Edited highlights and themes from the podcast episode.

What defined the crude oil market in the second half of 2025?
The market was shaped by a clear tension between significant oversupply and persistent geopolitical risk. Large volumes of new supply came online, particularly from the Atlantic Basin, as Brazil, Guyana, Norway, Canada and Argentina ramped up production. At the same time, prices remained supported by geopolitical instability involving Russia, Ukraine, Iran and Venezuela, as well as Chinese stockpiling.

Why did global supply increase so sharply?
Many non-OPEC projects sanctioned years earlier reached full production at the same time, creating an unusual wave of new barrels. OPEC Plus unexpectedly raised output, reversing its previous strategy of withholding supply. This helped the group regain market share after two years of decline.

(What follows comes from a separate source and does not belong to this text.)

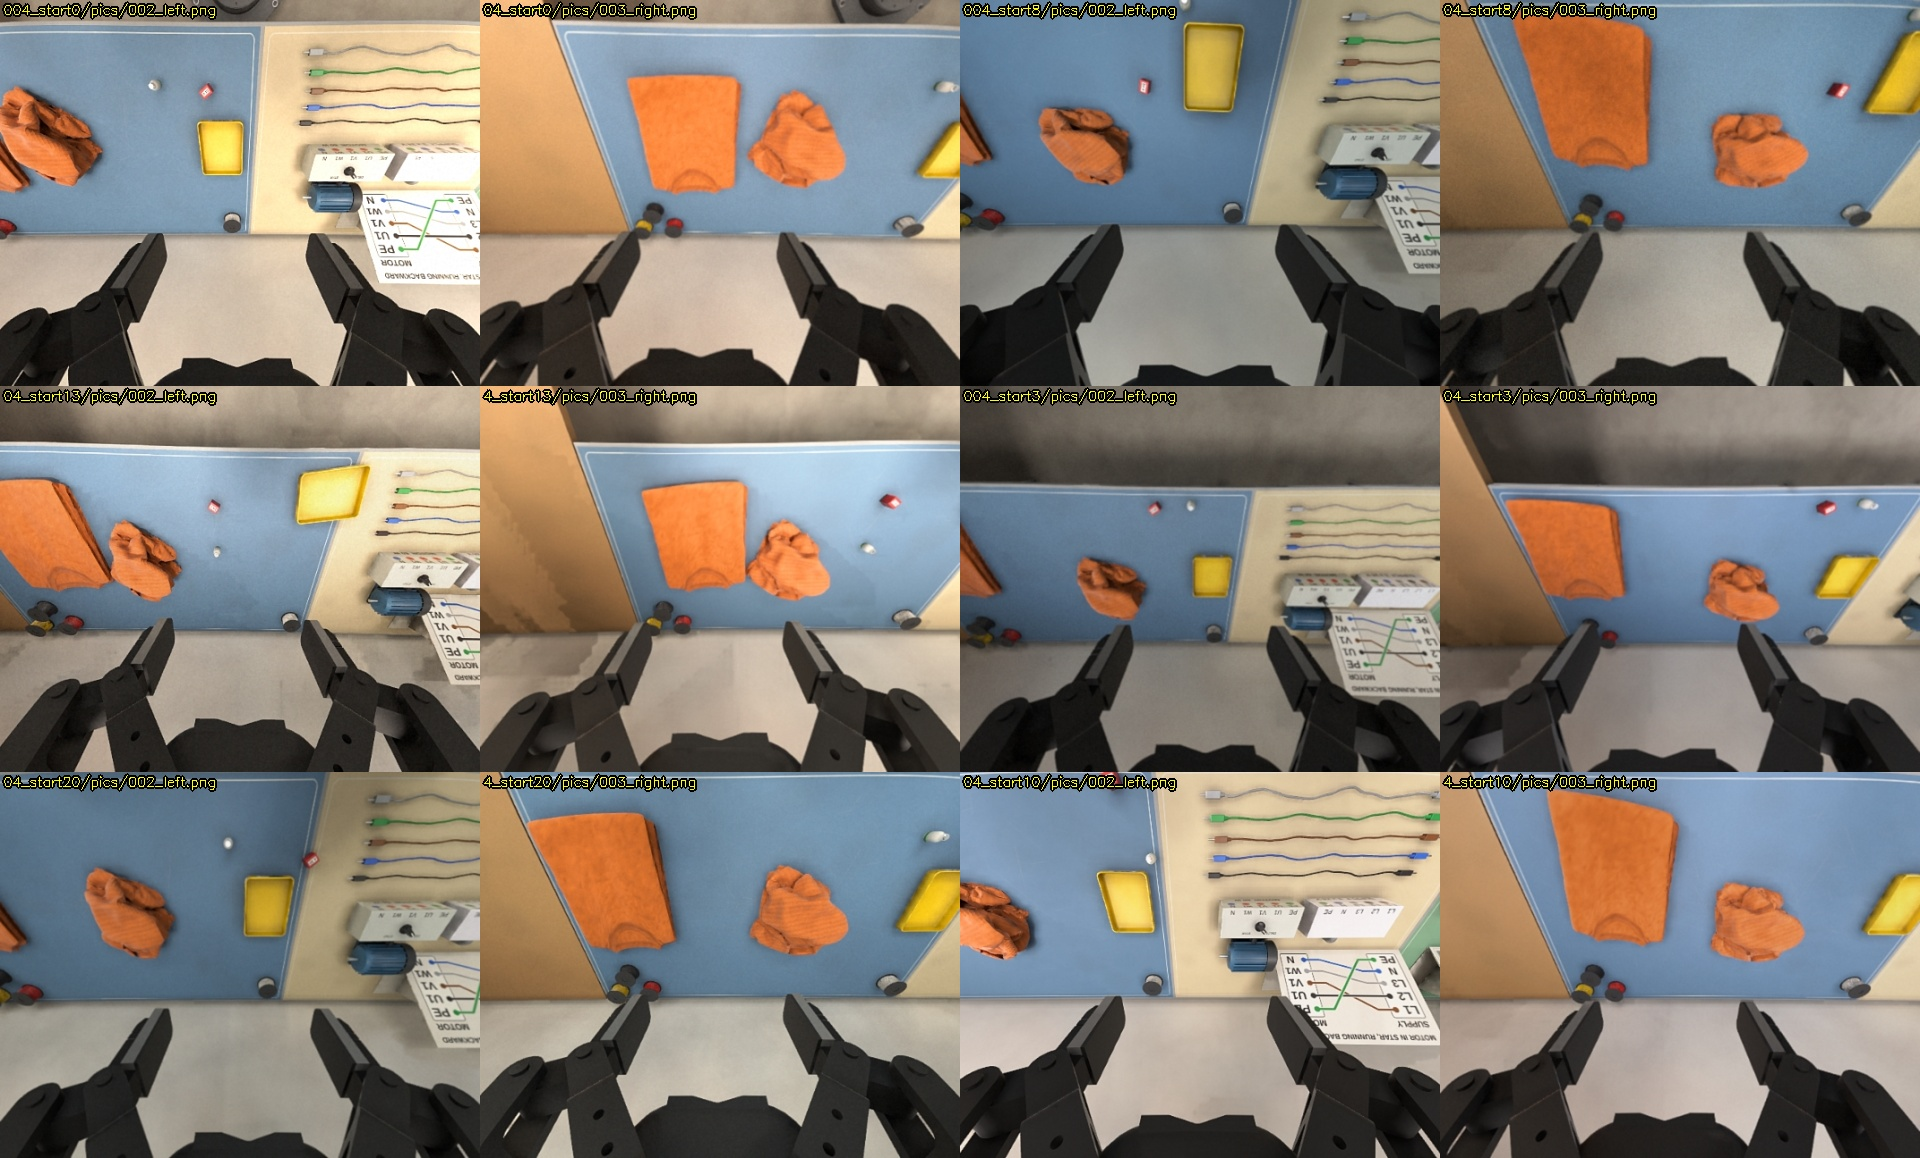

How has demand evolved, particularly in China?
China’s oil demand is plateauing due to rapid growth in electric vehicles. Core product demand is still rising but more slowly, with petrochemicals driving most future growth. China’s aggressive stockpiling absorbed around 90 per cent of the global oversupply from spring to December 2025.

Why has oil on water surged, and what does it signal?
Crude on water rose by more than 200 million barrels due to longer shipping routes, refinery closures in the West and sanctions on Russia and Iran. Despite the build, the market remains in backwardation, suggesting oversupply is partly offset by strong product markets and refining bottlenecks.

What is the outlook for 2026?
The market is expected to stay oversupplied, with grade imbalances becoming increasingly important. Light-sweet crude may be tighter, while medium-sour supply rises. US shale could reach a production peak, creating additional uncertainty. Geopolitics will remain a key risk factor, but significant price spikes look less likely given weakening global demand growth.